The binding of Borealin to microtubules underlies a tension independent kinetochore-microtubule error correction pathway.

机构信息

Department of Cell Biology, University of Virginia, Charlottesville, 22908, VA, USA.

Department of Physiology, Perelman School of Medicine, University of Pennsylvania, Philadelphia, 19104, PA, USA.

出版信息

Nat Commun. 2019 Feb 8;10(1):682. doi: 10.1038/s41467-019-08418-4.

Abstract

Proper chromosome segregation depends upon kinetochore phosphorylation by the Chromosome Passenger Complex (CPC). Current models suggest the activity of the CPC decreases in response to the inter-kinetochore stretch that accompanies the formation of bi-oriented microtubule attachments, however little is known about tension-independent CPC phosphoregulation. Microtubule bundles initially lie in close proximity to inner centromeres and become depleted by metaphase. Here we find these microtubules control kinetochore phosphorylation by the CPC in a tension independent manner via a microtubule-binding site on the Borealin subunit.

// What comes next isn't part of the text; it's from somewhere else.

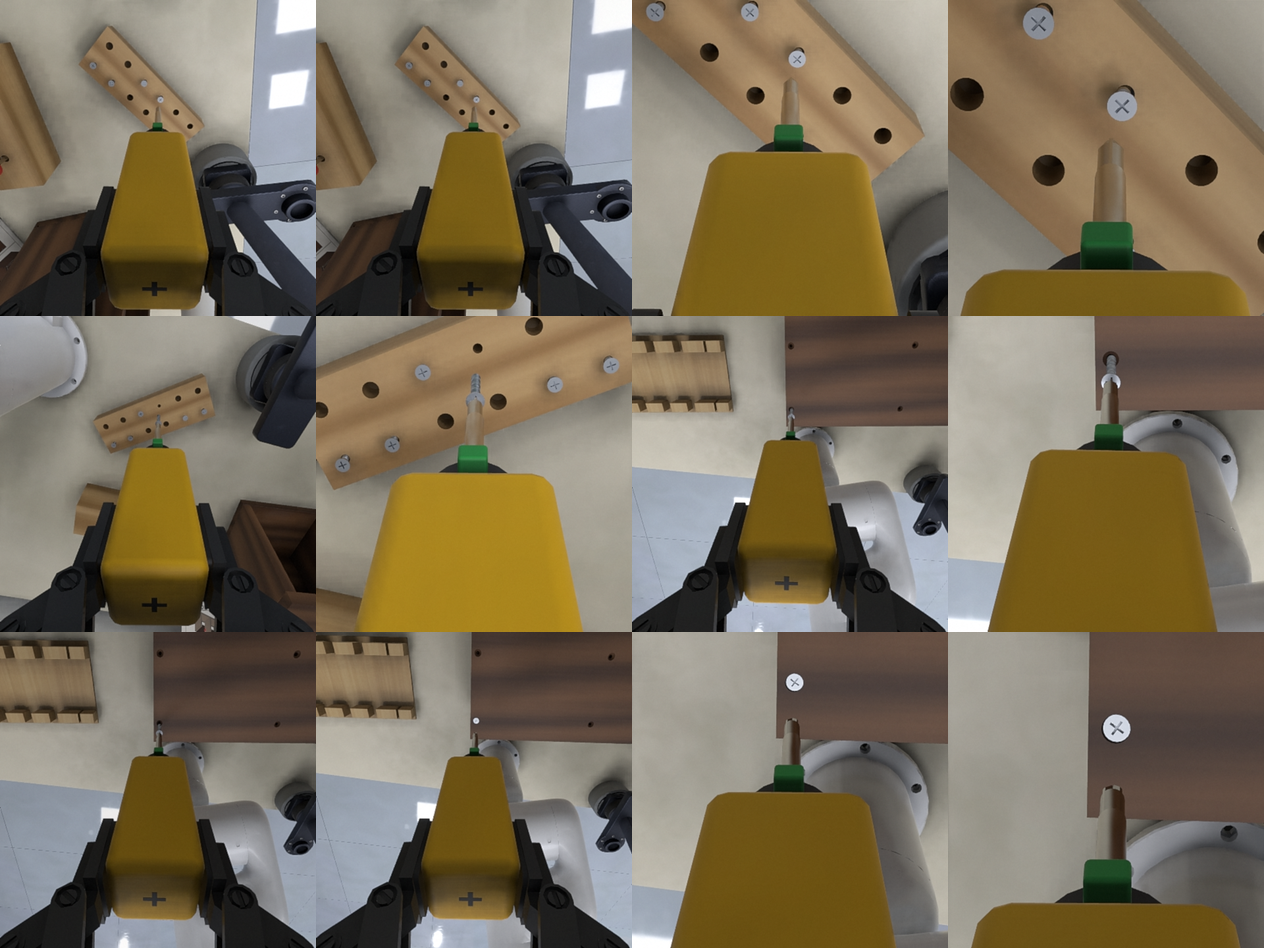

Disruption of Borealin-microtubule interactions generates reduced phosphorylation of prometaphase kinetochores, improper kinetochore-microtubule attachments and weakened spindle checkpoint signals. Experimental and modeling evidence suggests that kinetochore phosphorylation is greatly stimulated when the CPC binds microtubules that lie near the inner centromere, even if kinetochores have high inter-kinetochore stretch. We propose the CPC senses its local environment through microtubule structures to control phosphorylation of kinetochores.

摘要

正确的染色体分离依赖于着丝粒激酶复合物(CPC)对动粒的磷酸化。目前的模型表明,CPC 的活性会随着伴随双定向微管附着形成的动粒间拉伸而降低,但关于与张力无关的 CPC 磷酸化调节知之甚少。微管束最初与着丝粒内中心体紧密相邻,并在中期耗尽。在这里,我们发现这些微管通过着丝粒蛋白 Borealin 亚基上的微管结合位点以不依赖张力的方式控制 CPC 对动粒的磷酸化。破坏 Borealin-微管相互作用会导致前期动粒的磷酸化减少、动粒-微管附着不当和纺锤体检查点信号减弱。实验和建模证据表明,当 CPC 结合位于着丝粒内中心体附近的微管时,动粒的磷酸化会大大增强,即使动粒的动粒间拉伸较大。我们提出 CPC 通过微管结构感知其局部环境,以控制动粒的磷酸化。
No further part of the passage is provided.